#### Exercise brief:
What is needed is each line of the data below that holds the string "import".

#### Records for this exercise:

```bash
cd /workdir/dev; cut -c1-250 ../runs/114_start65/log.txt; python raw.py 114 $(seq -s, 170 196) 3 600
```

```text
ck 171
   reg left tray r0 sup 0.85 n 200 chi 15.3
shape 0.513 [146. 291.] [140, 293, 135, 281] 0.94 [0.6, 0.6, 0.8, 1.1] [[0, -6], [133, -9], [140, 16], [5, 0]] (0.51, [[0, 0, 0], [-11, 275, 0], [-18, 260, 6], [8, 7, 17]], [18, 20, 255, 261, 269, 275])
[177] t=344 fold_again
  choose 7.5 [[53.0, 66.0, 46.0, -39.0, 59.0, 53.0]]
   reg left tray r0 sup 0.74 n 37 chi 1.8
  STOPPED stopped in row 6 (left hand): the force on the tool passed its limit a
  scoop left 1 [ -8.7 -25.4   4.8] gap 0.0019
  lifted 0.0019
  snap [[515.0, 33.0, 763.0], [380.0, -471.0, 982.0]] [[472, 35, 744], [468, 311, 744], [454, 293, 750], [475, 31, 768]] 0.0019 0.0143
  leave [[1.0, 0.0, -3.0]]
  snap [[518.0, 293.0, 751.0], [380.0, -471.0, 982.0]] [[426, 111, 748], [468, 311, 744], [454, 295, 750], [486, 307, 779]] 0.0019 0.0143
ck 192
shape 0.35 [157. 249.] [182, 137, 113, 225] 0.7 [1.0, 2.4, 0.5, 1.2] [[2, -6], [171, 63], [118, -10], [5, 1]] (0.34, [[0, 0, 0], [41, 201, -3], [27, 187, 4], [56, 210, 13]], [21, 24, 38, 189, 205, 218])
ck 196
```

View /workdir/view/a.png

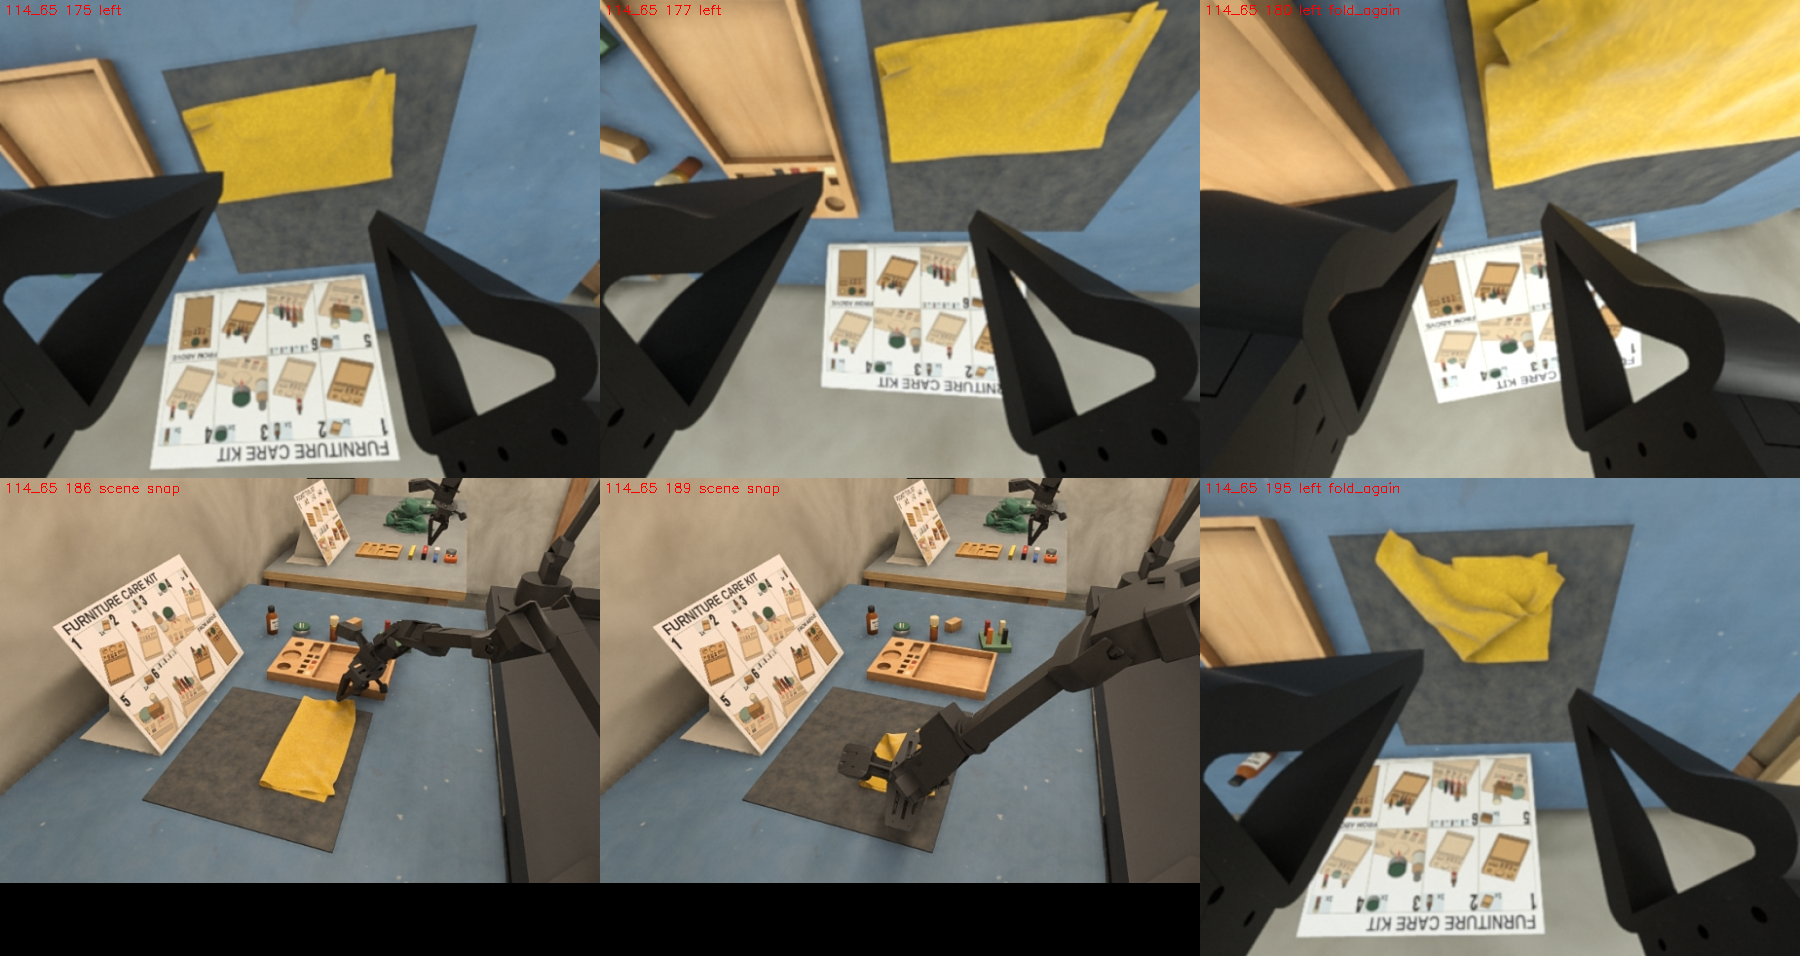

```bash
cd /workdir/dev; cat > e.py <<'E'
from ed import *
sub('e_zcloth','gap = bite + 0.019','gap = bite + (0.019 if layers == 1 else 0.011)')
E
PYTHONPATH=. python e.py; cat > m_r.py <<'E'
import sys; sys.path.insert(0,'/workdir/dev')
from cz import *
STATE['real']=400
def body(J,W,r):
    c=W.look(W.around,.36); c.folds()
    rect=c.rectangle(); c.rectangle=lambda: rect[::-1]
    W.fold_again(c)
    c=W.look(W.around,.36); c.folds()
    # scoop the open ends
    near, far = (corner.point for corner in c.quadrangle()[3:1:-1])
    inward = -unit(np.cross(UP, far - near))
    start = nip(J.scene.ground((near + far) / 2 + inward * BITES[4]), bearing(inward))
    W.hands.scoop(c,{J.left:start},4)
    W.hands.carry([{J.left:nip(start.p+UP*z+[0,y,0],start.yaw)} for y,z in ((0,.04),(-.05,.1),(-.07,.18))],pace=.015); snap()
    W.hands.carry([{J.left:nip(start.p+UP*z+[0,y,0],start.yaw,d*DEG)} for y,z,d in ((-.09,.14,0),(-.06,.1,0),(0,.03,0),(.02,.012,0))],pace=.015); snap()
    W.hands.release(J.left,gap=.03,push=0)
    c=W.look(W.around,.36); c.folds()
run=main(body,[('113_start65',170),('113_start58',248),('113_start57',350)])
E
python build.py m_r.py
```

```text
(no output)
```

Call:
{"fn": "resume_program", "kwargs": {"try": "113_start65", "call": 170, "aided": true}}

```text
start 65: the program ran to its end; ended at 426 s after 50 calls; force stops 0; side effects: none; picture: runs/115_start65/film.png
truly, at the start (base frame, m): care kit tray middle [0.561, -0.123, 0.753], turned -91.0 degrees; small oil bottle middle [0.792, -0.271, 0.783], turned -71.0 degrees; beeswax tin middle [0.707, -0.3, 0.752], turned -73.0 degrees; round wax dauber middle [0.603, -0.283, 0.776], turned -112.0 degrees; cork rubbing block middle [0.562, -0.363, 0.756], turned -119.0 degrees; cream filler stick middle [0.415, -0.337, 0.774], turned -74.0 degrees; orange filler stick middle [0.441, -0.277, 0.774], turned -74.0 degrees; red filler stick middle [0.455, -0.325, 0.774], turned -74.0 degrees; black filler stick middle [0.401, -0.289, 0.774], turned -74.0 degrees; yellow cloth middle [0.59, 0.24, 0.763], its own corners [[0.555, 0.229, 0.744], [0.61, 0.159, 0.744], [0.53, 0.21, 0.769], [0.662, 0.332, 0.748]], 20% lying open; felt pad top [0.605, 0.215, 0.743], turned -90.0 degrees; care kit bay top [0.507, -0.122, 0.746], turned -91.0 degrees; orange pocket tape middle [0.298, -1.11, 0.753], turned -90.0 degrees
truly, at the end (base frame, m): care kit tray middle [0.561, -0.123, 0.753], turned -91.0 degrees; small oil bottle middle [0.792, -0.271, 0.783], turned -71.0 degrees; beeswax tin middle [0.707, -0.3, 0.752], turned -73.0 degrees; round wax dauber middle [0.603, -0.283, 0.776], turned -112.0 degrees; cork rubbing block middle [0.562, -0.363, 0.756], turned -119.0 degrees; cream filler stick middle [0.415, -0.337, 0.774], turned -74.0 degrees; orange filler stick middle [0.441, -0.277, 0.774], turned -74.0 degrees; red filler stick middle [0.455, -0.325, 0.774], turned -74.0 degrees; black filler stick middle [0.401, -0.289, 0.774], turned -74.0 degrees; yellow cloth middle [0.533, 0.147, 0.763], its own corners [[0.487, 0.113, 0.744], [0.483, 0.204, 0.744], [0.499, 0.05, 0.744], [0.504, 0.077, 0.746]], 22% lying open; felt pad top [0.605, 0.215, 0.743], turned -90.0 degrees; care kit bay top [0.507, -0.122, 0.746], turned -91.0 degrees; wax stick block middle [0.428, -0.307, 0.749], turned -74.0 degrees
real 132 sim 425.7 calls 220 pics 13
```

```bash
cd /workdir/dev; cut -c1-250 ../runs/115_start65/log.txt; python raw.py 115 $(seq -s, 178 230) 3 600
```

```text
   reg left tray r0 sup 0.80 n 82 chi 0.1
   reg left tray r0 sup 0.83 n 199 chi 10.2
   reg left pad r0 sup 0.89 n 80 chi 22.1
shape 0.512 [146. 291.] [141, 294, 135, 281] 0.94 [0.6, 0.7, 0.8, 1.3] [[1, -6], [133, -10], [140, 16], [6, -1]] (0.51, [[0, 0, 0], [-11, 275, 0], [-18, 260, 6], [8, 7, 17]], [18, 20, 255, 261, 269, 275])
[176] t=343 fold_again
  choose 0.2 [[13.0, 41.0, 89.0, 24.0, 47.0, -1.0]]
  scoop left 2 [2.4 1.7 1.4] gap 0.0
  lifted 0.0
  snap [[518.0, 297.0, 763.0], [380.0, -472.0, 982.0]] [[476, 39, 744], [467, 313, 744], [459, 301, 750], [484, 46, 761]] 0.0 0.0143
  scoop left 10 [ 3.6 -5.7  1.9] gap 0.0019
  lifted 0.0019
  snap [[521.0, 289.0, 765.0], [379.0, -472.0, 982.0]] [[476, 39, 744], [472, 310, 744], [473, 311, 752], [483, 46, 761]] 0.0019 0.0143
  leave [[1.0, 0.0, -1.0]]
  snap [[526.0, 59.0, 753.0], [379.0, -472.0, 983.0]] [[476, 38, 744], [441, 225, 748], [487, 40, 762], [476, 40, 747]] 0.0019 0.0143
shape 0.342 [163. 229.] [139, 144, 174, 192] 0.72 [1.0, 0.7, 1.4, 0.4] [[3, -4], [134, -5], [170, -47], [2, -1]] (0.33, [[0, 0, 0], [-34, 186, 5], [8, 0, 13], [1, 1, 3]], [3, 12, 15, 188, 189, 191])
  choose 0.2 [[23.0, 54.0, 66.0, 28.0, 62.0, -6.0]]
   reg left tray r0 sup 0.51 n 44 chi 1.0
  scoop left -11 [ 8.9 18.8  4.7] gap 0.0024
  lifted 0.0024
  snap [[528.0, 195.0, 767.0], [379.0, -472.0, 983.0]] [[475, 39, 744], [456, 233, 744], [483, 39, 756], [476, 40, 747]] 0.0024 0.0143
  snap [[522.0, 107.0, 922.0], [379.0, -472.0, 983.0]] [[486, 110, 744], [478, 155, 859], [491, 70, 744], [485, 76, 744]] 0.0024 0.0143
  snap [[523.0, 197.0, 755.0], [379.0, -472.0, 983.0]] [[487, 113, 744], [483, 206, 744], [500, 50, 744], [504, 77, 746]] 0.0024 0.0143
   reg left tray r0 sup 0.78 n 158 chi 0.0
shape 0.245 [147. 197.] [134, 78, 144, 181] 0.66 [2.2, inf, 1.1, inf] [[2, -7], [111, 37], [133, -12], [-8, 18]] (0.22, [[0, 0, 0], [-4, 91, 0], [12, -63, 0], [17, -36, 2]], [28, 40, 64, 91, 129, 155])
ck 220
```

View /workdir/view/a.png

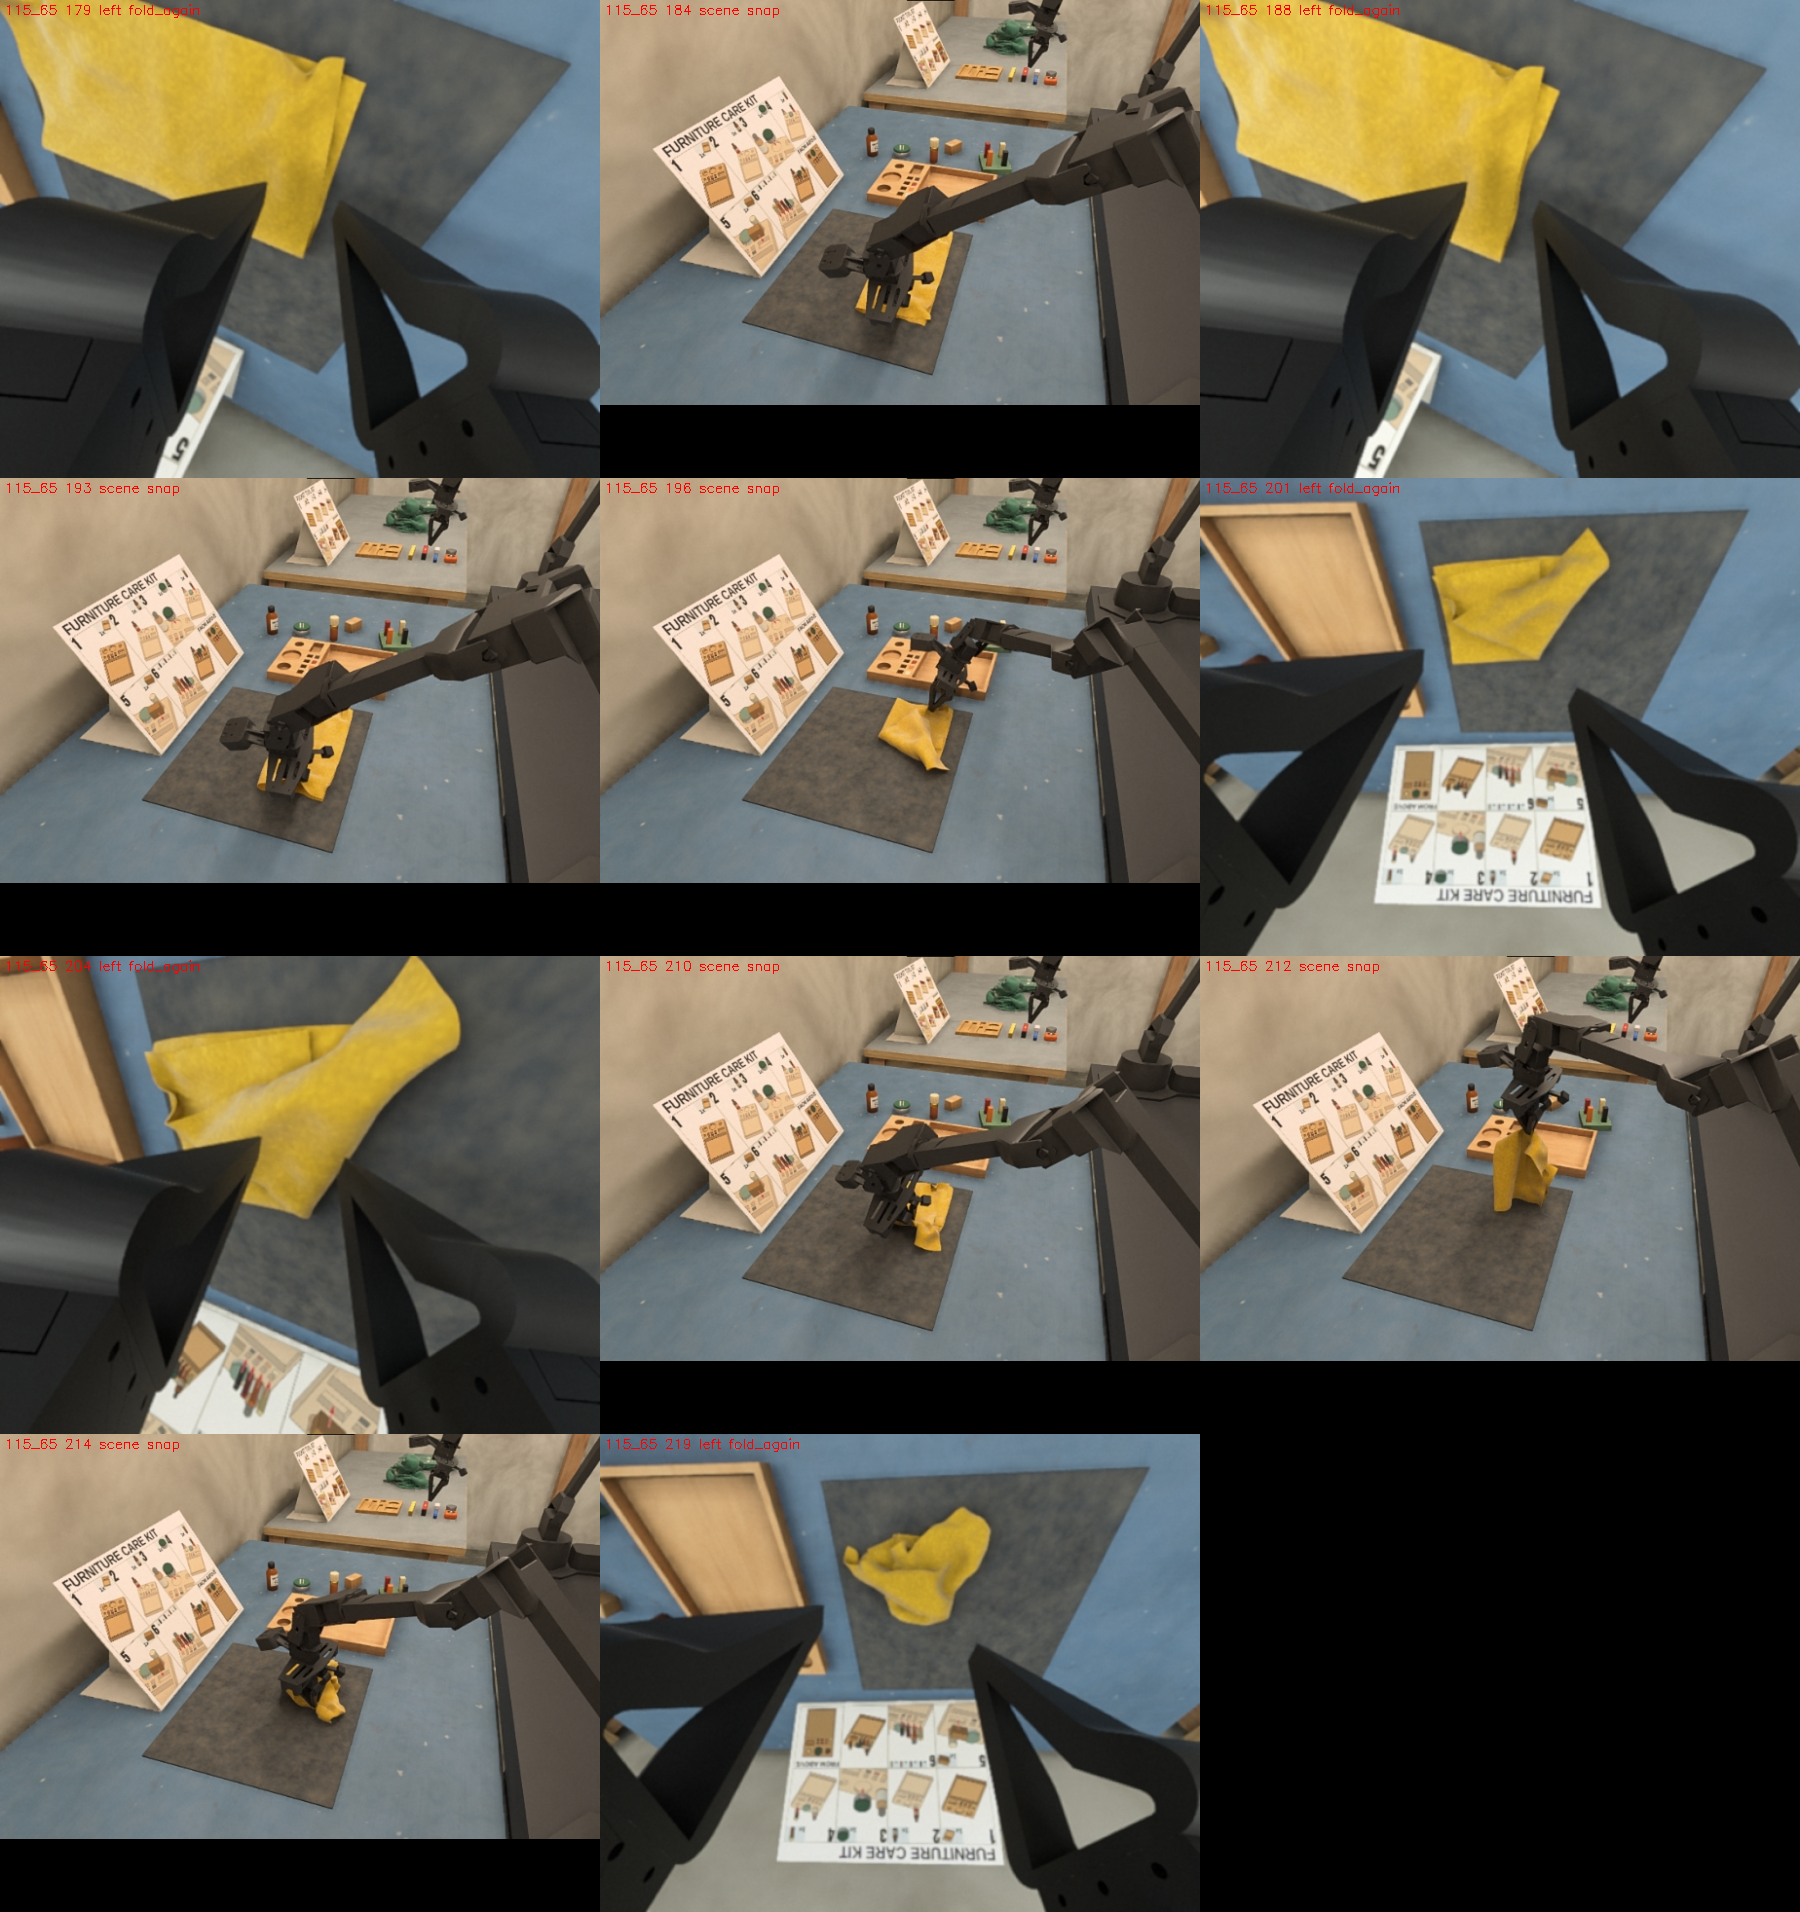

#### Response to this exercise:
from ed import *
import sys; sys.path.insert(0,'/workdir/dev')
from cz import *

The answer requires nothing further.